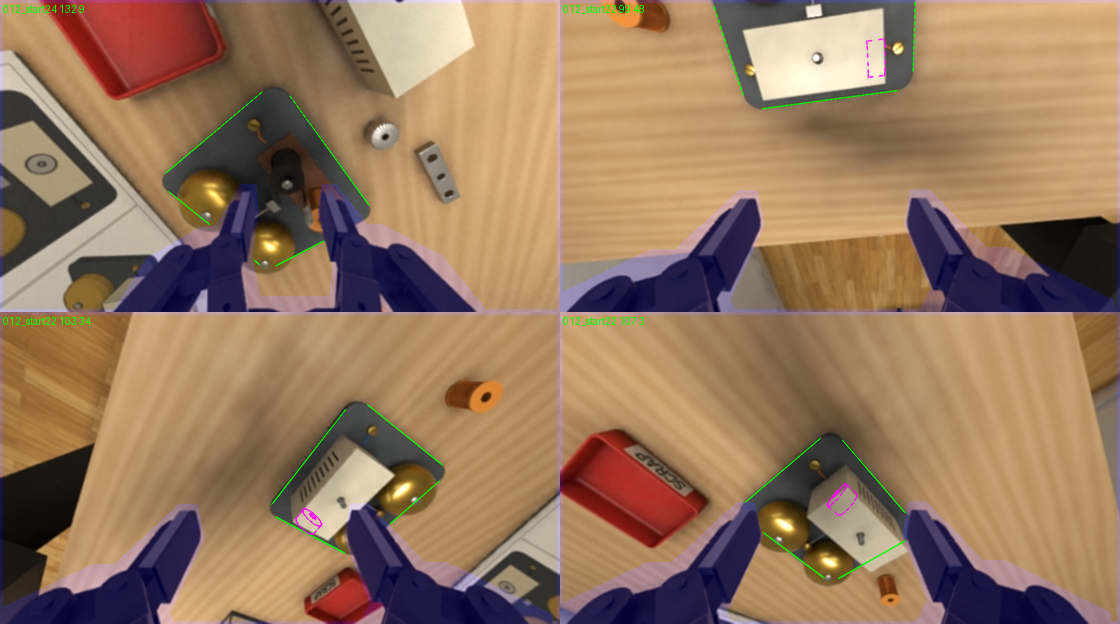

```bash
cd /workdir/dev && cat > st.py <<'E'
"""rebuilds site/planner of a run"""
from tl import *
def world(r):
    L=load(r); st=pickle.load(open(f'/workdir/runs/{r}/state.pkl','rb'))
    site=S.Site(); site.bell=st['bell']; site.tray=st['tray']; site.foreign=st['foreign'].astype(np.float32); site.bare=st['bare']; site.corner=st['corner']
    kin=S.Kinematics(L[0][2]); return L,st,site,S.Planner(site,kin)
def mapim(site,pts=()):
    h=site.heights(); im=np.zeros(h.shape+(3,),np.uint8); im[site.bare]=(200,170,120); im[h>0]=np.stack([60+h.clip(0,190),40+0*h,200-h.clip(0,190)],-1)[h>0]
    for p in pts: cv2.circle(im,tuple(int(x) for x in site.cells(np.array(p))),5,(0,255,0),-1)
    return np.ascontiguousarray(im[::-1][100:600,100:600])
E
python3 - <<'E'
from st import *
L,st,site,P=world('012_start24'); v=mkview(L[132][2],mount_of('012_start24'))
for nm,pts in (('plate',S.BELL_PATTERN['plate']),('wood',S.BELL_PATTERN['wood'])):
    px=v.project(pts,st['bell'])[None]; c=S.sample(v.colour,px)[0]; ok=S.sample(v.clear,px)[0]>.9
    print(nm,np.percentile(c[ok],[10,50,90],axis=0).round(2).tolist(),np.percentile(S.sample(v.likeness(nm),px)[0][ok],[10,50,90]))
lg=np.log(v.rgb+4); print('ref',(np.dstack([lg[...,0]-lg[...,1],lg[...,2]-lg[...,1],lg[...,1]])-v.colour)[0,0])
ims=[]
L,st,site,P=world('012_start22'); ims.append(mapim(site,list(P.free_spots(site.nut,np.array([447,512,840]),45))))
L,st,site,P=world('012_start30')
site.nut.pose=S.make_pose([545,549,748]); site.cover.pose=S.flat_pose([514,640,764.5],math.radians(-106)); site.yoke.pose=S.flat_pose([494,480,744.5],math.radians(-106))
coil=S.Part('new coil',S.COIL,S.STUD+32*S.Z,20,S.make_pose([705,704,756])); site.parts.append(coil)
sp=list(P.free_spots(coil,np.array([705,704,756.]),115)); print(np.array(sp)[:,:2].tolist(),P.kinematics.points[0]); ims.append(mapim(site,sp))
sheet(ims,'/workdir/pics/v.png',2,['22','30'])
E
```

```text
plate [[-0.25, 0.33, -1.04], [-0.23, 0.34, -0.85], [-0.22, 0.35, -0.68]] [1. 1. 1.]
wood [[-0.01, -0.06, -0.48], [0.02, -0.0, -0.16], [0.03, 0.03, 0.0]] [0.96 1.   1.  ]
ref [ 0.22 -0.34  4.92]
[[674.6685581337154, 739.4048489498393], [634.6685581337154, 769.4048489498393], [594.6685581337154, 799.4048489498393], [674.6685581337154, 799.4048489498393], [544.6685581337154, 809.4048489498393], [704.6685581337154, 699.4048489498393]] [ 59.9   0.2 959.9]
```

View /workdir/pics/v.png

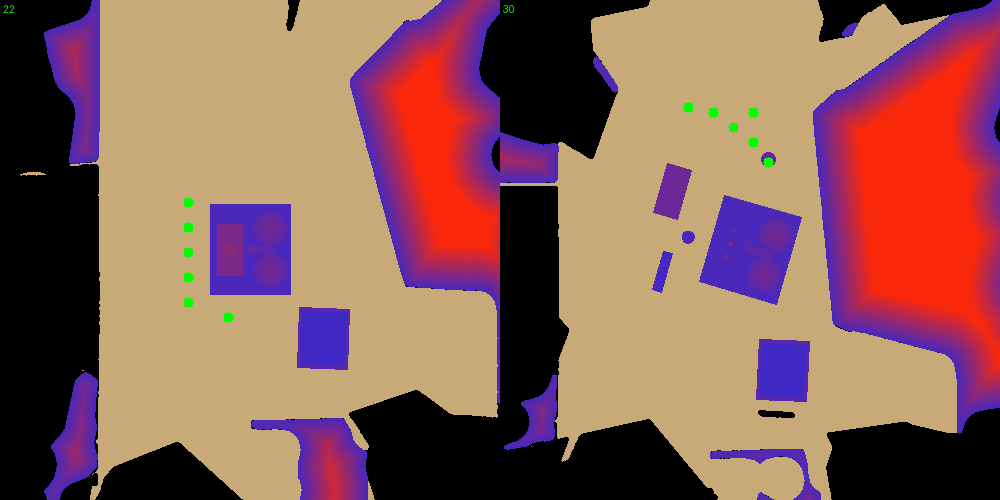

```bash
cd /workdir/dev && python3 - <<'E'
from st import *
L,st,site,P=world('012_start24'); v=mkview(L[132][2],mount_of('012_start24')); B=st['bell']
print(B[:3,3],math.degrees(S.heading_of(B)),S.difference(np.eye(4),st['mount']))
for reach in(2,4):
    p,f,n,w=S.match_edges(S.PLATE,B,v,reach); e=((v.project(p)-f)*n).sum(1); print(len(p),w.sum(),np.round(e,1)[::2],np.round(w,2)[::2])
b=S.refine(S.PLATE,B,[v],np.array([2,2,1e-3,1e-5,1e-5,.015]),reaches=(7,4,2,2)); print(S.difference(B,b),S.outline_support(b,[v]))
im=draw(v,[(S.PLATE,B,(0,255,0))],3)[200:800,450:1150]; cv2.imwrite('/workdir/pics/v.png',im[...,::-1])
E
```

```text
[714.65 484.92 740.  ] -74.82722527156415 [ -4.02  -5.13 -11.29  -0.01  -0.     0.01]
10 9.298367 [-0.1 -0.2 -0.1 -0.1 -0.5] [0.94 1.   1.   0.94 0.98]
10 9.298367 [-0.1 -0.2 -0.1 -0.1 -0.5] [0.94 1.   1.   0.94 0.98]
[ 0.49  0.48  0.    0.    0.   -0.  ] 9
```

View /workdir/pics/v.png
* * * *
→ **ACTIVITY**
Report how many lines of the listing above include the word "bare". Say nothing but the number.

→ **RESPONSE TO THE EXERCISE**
2